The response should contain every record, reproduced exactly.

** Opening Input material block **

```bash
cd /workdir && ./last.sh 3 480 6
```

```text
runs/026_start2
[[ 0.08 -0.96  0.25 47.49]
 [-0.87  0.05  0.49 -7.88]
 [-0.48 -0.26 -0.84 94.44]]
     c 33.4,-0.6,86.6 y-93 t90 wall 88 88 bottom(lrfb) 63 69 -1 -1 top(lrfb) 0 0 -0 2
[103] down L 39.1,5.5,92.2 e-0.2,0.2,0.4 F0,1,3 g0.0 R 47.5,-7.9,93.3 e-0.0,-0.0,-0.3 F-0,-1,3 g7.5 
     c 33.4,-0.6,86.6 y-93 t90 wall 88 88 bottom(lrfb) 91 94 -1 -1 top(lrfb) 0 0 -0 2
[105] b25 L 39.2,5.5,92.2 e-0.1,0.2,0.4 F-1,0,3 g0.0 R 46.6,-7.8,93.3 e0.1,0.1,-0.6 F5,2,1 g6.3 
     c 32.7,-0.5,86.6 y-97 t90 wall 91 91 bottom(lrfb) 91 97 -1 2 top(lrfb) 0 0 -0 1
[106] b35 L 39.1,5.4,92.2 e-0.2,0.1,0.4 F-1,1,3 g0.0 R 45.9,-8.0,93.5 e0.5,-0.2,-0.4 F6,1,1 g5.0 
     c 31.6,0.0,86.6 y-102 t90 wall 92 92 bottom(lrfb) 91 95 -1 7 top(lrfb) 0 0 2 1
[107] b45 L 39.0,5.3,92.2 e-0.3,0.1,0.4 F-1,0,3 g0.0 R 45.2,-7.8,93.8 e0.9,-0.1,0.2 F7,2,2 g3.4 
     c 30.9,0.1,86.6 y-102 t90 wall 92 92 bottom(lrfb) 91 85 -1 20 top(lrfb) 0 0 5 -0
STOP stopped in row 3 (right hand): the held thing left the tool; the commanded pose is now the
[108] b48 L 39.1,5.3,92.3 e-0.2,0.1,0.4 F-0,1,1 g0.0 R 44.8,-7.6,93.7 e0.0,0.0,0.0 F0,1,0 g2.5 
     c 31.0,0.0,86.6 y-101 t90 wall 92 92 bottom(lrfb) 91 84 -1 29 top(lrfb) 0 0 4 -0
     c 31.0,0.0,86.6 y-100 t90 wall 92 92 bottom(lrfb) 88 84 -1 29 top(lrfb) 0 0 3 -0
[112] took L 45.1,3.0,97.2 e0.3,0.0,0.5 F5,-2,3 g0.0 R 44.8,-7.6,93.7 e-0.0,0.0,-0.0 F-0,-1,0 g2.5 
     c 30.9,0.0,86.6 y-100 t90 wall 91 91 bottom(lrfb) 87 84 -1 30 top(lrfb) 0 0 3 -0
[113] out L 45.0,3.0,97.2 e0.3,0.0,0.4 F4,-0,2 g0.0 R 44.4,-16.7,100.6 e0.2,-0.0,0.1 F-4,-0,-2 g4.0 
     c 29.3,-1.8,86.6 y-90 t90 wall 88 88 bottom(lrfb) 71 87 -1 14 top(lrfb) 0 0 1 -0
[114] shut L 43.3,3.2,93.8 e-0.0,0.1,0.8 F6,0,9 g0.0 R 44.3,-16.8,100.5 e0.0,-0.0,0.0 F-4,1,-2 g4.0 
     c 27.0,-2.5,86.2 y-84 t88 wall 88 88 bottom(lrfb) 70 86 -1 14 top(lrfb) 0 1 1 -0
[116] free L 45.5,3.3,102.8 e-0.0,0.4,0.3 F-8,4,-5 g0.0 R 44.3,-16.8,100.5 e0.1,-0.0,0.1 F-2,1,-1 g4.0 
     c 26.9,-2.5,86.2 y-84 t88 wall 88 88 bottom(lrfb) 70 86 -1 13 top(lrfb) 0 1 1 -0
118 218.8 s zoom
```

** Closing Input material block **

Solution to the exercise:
```bash
cd /workdir && ./last.sh 3 480 6
```

```text
runs/026_start2
[[ 0.08 -0.96  0.25 47.49]
 [-0.87  0.05  0.49 -7.88]
 [-0.48 -0.26 -0.84 94.44]]
     c 33.4,-0.6,86.6 y-93 t90 wall 88 88 bottom(lrfb) 63 69 -1 -1 top(lrfb) 0 0 -0 2
[103] down L 39.1,5.5,92.2 e-0.2,0.2,0.4 F0,1,3 g0.0 R 47.5,-7.9,93.3 e-0.0,-0.0,-0.3 F-0,-1,3 g7.5 
     c 33.4,-0.6,86.6 y-93 t90 wall 88 88 bottom(lrfb) 91 94 -1 -1 top(lrfb) 0 0 -0 2
[105] b25 L 39.2,5.5,92.2 e-0.1,0.2,0.4 F-1,0,3 g0.0 R 46.6,-7.8,93.3 e0.1,0.1,-0.6 F5,2,1 g6.3 
     c 32.7,-0.5,86.6 y-97 t90 wall 91 91 bottom(lrfb) 91 97 -1 2 top(lrfb) 0 0 -0 1
[106] b35 L 39.1,5.4,92.2 e-0.2,0.1,0.4 F-1,1,3 g0.0 R 45.9,-8.0,93.5 e0.5,-0.2,-0.4 F6,1,1 g5.0 
     c 31.6,0.0,86.6 y-102 t90 wall 92 92 bottom(lrfb) 91 95 -1 7 top(lrfb) 0 0 2 1
[107] b45 L 39.0,5.3,92.2 e-0.3,0.1,0.4 F-1,0,3 g0.0 R 45.2,-7.8,93.8 e0.9,-0.1,0.2 F7,2,2 g3.4 
     c 30.9,0.1,86.6 y-102 t90 wall 92 92 bottom(lrfb) 91 85 -1 20 top(lrfb) 0 0 5 -0
STOP stopped in row 3 (right hand): the held thing left the tool; the commanded pose is now the
[108] b48 L 39.1,5.3,92.3 e-0.2,0.1,0.4 F-0,1,1 g0.0 R 44.8,-7.6,93.7 e0.0,0.0,0.0 F0,1,0 g2.5 
     c 31.0,0.0,86.6 y-101 t90 wall 92 92 bottom(lrfb) 91 84 -1 29 top(lrfb) 0 0 4 -0
     c 31.0,0.0,86.6 y-100 t90 wall 92 92 bottom(lrfb) 88 84 -1 29 top(lrfb) 0 0 3 -0
[112] took L 45.1,3.0,97.2 e0.3,0.0,0.5 F5,-2,3 g0.0 R 44.8,-7.6,93.7 e-0.0,0.0,-0.0 F-0,-1,0 g2.5 
     c 30.9,0.0,86.6 y-100 t90 wall 91 91 bottom(lrfb) 87 84 -1 30 top(lrfb) 0 0 3 -0
[113] out L 45.0,3.0,97.2 e0.3,0.0,0.4 F4,-0,2 g0.0 R 44.4,-16.7,100.6 e0.2,-0.0,0.1 F-4,-0,-2 g4.0 
     c 29.3,-1.8,86.6 y-90 t90 wall 88 88 bottom(lrfb) 71 87 -1 14 top(lrfb) 0 0 1 -0
[114] shut L 43.3,3.2,93.8 e-0.0,0.1,0.8 F6,0,9 g0.0 R 44.3,-16.8,100.5 e0.0,-0.0,0.0 F-4,1,-2 g4.0 
     c 27.0,-2.5,86.2 y-84 t88 wall 88 88 bottom(lrfb) 70 86 -1 14 top(lrfb) 0 1 1 -0
[116] free L 45.5,3.3,102.8 e-0.0,0.4,0.3 F-8,4,-5 g0.0 R 44.3,-16.8,100.5 e0.1,-0.0,0.1 F-2,1,-1 g4.0 
     c 26.9,-2.5,86.2 y-84 t88 wall 88 88 bottom(lrfb) 70 86 -1 13 top(lrfb) 0 1 1 -0
118 218.8 s zoom
```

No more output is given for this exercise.